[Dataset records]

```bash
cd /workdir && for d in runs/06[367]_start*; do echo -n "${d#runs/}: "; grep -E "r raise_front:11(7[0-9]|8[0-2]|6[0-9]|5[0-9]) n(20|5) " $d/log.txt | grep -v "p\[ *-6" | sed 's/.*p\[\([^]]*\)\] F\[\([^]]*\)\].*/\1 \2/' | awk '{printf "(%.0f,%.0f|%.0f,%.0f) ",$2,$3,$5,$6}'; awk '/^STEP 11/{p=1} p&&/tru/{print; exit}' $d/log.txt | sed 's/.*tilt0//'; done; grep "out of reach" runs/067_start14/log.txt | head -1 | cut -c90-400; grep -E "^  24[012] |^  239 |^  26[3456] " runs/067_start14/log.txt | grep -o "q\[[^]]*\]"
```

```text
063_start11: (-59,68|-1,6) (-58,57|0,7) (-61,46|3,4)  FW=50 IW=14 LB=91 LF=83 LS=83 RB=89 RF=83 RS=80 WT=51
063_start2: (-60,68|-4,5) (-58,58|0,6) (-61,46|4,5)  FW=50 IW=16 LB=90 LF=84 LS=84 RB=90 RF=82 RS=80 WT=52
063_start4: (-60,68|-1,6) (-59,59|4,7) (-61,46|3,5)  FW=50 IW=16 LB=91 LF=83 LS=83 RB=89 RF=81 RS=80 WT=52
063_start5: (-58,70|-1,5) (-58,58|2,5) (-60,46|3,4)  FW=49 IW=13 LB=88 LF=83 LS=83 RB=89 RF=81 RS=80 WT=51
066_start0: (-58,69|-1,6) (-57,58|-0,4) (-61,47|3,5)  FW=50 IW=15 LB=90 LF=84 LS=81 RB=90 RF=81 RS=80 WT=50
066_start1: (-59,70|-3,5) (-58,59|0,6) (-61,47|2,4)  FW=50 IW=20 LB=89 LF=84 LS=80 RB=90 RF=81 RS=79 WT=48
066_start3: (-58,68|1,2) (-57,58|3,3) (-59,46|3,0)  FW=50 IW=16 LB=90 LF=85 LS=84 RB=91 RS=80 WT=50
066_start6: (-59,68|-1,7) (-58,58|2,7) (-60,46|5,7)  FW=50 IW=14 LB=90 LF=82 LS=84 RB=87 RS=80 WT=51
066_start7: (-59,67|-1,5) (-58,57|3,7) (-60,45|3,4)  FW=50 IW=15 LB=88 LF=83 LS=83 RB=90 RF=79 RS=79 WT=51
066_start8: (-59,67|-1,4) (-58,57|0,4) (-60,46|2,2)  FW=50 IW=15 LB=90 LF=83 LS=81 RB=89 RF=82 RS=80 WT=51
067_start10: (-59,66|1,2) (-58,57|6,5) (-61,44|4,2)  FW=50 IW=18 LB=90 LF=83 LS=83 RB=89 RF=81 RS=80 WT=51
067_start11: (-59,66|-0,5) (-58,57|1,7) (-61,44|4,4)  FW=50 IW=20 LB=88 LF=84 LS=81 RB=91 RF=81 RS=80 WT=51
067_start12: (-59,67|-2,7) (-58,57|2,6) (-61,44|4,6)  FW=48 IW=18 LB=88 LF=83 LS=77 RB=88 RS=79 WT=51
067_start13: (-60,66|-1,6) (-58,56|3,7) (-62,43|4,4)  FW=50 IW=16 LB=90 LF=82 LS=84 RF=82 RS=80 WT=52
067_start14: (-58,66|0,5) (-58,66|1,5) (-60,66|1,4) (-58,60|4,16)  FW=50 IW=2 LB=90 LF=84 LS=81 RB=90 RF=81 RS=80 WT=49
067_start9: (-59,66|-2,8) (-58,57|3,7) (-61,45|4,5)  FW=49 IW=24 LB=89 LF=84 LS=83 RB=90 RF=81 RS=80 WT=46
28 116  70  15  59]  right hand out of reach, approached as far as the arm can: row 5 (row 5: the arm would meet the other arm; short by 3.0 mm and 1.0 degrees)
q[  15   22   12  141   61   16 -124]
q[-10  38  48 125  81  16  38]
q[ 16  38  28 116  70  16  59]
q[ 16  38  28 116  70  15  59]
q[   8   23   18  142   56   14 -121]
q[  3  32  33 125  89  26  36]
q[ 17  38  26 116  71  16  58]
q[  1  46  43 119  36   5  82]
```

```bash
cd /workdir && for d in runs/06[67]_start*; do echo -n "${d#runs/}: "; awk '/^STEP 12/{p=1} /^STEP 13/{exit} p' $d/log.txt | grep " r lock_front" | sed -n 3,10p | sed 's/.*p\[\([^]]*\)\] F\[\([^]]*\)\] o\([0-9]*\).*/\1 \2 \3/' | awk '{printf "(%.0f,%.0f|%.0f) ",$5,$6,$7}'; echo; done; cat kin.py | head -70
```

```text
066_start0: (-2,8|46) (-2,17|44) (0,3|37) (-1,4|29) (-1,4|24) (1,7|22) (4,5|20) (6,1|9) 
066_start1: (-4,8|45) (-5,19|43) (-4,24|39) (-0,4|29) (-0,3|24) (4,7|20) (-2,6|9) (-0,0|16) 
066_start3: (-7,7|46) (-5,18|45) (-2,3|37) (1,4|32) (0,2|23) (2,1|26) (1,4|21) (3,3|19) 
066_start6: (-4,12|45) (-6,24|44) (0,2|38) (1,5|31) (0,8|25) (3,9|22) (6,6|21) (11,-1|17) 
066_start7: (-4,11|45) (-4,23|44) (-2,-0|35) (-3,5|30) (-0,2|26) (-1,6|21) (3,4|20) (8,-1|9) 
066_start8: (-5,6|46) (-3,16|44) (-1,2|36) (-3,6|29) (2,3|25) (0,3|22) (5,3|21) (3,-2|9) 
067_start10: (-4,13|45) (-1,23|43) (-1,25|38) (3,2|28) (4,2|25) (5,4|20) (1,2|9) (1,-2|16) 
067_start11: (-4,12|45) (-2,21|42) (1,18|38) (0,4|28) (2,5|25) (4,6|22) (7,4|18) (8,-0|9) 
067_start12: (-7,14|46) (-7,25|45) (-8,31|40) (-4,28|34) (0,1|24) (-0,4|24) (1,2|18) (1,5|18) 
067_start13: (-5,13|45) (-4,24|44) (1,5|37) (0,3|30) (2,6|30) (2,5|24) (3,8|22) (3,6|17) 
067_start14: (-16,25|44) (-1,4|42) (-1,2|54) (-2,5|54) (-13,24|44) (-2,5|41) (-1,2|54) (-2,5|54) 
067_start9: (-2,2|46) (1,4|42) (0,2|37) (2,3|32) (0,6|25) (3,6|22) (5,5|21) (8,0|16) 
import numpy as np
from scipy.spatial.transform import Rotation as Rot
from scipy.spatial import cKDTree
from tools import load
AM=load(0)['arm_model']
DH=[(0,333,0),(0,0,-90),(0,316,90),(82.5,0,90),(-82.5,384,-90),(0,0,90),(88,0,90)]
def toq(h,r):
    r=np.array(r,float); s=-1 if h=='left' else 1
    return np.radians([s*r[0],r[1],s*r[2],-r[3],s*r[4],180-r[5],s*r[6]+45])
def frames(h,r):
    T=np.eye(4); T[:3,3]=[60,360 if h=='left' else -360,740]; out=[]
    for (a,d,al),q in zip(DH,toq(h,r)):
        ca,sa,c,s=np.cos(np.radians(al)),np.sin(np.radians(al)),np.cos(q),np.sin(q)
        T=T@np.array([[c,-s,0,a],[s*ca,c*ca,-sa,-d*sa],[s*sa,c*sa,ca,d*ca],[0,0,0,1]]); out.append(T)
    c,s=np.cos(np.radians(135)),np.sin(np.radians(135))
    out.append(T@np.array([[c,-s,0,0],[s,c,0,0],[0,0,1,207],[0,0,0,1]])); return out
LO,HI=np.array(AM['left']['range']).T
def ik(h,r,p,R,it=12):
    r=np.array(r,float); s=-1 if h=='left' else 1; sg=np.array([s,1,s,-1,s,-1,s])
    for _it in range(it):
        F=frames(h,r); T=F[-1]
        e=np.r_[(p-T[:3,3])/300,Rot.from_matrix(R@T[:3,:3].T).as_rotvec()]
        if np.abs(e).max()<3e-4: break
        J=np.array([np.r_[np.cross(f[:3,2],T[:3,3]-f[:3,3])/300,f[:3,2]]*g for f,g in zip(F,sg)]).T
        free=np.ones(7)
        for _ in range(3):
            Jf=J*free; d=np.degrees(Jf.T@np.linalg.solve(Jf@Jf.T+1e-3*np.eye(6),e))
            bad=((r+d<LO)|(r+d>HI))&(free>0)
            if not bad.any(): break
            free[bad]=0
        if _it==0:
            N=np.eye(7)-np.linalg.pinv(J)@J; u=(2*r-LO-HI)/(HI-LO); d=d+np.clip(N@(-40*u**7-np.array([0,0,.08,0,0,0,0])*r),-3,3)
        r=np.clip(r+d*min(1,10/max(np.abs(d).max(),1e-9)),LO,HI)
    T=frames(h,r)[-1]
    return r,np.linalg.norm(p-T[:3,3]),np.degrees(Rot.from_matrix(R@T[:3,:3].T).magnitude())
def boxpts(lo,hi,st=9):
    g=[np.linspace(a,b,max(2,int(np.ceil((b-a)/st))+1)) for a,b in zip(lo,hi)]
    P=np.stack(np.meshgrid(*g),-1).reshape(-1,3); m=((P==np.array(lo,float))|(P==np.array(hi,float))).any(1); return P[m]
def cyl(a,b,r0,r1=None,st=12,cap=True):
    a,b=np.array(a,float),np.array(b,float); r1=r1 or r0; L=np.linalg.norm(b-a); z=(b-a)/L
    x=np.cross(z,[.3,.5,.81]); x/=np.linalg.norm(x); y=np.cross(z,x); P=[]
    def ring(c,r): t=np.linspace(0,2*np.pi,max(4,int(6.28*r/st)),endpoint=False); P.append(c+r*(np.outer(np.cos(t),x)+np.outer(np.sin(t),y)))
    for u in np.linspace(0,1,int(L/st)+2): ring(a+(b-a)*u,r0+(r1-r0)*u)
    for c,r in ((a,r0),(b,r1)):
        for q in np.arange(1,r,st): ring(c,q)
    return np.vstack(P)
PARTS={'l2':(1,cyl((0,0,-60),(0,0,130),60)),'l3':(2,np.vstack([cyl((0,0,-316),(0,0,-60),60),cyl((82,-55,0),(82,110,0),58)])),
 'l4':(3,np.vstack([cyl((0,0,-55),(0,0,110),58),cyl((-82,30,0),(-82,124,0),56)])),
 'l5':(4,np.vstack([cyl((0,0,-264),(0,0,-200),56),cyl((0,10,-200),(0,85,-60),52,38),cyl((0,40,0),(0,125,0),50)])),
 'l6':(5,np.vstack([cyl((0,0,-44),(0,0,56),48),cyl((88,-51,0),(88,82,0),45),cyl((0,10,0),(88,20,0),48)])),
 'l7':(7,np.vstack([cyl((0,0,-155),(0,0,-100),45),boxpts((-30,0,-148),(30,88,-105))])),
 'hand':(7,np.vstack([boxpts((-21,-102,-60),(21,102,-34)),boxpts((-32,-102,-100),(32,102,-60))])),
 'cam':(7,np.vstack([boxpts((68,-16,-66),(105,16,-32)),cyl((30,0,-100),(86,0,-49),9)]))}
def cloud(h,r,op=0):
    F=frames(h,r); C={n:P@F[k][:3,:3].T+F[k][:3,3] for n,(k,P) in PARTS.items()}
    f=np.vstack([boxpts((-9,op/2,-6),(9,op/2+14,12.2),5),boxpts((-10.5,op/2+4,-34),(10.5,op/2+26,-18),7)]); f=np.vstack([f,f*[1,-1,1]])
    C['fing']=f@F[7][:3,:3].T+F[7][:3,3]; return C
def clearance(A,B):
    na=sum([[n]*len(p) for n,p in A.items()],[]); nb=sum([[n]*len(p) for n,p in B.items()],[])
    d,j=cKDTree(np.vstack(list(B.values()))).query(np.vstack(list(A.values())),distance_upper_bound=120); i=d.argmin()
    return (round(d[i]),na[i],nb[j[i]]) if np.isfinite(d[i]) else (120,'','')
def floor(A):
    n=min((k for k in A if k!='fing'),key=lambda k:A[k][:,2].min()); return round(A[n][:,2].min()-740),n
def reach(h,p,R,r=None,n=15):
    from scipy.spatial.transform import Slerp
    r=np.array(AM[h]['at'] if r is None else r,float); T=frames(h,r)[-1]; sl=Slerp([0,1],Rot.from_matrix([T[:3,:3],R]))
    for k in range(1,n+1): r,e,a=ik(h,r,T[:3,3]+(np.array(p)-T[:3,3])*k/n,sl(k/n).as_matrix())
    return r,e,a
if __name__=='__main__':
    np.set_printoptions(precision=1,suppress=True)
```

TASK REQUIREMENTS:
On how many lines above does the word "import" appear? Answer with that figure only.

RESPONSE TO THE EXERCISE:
5